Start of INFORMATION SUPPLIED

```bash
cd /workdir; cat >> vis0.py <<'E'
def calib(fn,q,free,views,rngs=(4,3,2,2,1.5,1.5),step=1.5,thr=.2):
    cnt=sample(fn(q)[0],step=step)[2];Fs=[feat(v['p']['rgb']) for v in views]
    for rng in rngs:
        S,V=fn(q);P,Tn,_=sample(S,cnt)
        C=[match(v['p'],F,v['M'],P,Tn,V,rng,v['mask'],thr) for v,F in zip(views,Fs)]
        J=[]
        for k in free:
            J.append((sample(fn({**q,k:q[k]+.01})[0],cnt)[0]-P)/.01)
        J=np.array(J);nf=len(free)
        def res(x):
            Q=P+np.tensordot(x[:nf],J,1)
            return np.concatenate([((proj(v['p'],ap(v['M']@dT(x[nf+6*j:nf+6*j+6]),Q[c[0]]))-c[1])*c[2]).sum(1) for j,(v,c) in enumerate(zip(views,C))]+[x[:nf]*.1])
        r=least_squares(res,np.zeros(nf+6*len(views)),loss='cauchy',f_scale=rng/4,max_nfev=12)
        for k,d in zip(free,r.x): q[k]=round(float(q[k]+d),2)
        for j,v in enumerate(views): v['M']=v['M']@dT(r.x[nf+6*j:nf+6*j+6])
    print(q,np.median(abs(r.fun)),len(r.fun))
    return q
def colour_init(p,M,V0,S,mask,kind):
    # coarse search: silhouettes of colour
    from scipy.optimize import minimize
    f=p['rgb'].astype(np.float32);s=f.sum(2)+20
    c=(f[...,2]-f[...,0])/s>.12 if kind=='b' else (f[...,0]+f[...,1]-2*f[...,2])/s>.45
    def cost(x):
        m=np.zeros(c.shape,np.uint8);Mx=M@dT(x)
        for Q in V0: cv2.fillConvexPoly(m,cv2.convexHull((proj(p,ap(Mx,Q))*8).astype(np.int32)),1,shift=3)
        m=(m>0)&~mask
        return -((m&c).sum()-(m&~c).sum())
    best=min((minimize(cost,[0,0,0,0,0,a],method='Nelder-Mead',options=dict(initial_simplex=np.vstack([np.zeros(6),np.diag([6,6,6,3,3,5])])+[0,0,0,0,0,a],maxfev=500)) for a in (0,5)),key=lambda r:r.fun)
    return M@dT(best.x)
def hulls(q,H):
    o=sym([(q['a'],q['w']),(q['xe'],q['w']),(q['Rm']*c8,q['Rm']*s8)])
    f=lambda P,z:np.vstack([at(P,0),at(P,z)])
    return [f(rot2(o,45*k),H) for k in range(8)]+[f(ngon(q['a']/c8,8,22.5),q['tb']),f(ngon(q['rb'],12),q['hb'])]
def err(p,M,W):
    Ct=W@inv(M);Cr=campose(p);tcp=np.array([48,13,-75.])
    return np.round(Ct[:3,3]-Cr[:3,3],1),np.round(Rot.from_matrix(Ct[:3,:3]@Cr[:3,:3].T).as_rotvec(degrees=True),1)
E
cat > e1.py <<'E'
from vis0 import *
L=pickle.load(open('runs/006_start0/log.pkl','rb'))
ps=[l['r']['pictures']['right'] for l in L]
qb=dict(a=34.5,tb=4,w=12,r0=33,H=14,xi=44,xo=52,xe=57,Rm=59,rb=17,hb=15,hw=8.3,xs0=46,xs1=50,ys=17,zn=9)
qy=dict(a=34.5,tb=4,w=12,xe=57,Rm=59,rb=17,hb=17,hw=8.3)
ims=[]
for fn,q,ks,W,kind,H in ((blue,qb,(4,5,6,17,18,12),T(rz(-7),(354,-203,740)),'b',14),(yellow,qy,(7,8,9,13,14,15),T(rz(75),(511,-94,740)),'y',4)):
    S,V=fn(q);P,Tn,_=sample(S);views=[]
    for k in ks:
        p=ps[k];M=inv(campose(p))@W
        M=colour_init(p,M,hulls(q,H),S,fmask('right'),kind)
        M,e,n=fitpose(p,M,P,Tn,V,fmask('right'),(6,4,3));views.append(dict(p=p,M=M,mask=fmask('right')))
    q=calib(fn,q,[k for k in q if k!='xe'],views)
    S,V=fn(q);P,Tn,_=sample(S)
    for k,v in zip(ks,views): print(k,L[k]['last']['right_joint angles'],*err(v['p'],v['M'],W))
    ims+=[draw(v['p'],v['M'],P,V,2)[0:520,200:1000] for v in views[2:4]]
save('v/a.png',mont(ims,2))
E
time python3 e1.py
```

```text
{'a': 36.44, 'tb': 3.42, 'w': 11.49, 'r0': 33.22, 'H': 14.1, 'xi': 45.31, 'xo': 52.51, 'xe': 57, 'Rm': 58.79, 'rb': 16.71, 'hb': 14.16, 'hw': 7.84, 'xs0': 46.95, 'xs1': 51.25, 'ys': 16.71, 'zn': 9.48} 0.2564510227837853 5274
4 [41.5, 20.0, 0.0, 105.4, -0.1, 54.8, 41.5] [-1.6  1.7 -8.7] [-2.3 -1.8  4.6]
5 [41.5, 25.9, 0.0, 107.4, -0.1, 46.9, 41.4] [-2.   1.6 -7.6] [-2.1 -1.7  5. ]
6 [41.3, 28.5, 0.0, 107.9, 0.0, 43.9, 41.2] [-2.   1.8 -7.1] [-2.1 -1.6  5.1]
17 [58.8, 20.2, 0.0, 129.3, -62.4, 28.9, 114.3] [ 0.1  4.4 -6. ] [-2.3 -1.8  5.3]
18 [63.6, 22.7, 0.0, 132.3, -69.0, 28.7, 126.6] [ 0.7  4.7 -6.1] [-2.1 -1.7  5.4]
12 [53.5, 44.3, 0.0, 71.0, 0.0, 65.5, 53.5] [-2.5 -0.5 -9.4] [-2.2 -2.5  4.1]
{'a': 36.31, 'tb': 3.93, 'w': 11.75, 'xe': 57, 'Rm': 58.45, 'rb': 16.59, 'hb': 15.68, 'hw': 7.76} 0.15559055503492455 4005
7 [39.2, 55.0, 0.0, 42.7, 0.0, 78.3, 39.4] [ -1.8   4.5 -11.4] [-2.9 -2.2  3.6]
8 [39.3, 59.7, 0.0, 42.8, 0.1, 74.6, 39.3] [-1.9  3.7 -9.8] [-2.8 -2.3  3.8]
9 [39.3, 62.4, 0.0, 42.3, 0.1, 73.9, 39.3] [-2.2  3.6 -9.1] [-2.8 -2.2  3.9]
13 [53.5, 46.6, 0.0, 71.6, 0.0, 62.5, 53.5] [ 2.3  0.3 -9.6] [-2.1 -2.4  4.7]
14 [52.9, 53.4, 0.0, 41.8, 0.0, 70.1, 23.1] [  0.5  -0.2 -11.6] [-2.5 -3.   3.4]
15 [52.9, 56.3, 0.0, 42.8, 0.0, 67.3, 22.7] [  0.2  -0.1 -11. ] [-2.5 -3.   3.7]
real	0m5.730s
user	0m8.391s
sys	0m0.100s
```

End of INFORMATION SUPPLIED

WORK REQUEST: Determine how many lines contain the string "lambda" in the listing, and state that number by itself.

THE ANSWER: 2